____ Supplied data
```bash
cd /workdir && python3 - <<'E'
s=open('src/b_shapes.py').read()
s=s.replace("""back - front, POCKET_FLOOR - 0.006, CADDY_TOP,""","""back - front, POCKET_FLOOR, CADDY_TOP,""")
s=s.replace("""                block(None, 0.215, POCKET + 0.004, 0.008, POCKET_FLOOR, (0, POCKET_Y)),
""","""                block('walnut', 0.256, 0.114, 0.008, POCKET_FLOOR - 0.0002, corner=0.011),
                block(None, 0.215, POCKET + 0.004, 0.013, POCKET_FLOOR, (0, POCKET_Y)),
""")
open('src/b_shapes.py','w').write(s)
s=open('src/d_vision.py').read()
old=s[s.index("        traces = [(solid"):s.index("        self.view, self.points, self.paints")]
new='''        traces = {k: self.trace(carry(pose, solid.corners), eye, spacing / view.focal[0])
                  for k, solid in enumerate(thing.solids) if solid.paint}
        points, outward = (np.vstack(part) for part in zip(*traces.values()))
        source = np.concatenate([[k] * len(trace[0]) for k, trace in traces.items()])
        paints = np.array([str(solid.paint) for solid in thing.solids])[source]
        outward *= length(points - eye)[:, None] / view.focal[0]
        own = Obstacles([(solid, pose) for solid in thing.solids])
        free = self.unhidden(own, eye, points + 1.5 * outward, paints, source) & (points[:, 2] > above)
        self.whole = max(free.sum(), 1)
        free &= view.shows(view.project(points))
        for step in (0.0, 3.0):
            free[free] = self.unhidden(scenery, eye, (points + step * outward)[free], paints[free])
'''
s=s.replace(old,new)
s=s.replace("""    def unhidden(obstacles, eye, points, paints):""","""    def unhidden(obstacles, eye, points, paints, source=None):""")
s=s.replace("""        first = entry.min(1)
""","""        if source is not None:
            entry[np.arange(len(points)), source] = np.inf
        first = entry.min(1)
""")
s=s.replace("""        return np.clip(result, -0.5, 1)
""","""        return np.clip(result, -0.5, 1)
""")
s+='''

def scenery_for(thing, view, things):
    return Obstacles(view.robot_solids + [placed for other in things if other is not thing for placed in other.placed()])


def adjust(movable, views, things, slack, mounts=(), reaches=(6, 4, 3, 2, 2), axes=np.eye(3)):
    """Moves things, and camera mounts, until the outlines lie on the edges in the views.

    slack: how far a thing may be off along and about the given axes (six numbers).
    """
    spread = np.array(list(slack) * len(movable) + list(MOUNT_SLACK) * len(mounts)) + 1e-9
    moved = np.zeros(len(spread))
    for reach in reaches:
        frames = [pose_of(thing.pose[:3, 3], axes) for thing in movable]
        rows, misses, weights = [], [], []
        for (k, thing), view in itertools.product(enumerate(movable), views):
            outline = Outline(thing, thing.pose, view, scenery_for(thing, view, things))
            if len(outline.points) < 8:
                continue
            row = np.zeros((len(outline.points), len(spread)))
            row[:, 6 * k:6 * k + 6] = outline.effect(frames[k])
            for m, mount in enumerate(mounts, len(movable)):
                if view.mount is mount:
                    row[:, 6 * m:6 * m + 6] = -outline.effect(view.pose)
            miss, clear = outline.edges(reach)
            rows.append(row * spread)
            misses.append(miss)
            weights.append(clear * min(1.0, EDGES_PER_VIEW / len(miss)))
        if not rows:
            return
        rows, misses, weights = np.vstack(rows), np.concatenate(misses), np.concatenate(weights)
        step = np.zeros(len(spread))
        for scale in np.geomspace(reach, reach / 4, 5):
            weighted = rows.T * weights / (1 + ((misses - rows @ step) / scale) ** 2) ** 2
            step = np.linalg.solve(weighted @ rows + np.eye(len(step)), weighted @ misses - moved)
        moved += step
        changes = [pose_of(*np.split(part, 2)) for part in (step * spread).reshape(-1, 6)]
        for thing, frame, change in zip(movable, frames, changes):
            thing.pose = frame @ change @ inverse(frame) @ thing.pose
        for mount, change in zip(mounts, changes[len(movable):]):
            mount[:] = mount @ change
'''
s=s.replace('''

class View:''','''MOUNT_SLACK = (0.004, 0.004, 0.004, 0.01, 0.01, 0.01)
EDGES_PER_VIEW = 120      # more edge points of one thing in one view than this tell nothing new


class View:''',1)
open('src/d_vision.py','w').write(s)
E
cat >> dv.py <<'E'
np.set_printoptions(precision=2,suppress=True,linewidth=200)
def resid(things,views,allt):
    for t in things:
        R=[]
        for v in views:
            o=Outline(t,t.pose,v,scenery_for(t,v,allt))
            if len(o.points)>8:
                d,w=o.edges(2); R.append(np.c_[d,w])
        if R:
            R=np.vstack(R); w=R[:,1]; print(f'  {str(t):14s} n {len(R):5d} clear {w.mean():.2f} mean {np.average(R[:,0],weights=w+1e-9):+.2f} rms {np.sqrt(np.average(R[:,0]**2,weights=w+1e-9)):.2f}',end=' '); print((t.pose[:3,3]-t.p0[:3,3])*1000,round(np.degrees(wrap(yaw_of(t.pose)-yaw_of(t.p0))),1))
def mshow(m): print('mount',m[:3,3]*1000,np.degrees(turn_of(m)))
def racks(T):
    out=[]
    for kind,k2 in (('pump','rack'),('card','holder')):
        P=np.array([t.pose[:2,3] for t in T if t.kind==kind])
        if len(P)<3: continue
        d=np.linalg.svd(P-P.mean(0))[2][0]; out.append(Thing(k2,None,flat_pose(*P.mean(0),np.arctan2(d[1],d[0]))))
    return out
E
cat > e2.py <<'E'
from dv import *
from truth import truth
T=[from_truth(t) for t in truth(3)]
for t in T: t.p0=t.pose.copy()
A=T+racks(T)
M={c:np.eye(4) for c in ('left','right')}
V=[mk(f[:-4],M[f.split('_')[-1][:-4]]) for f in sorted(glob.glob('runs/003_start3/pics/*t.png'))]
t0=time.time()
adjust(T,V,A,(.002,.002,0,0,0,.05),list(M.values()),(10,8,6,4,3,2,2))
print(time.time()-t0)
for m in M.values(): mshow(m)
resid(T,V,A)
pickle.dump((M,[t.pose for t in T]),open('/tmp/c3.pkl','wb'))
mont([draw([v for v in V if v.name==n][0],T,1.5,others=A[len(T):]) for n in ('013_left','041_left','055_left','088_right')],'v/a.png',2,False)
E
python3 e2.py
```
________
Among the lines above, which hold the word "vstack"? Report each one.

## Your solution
        points, outward = (np.vstack(part) for part in zip(*traces.values()))
        rows, misses, weights = np.vstack(rows), np.concatenate(misses), np.concatenate(weights)
            R=np.vstack(R); w=R[:,1]; print(f'  {str(t):14s} n {len(R):5d} clear {w.mean():.2f} mean {np.average(R[:,0],weights=w+1e-9):+.2f} rms {np.sqrt(np.average(R[:,0]**2,weights=w+1e-9)):.2f}',end=' '); print((t.pose[:3,3]-t.p0[:3,3])*1000,round(np.degrees(wrap(yaw_of(t.pose)-yaw_of(t.p0))),1))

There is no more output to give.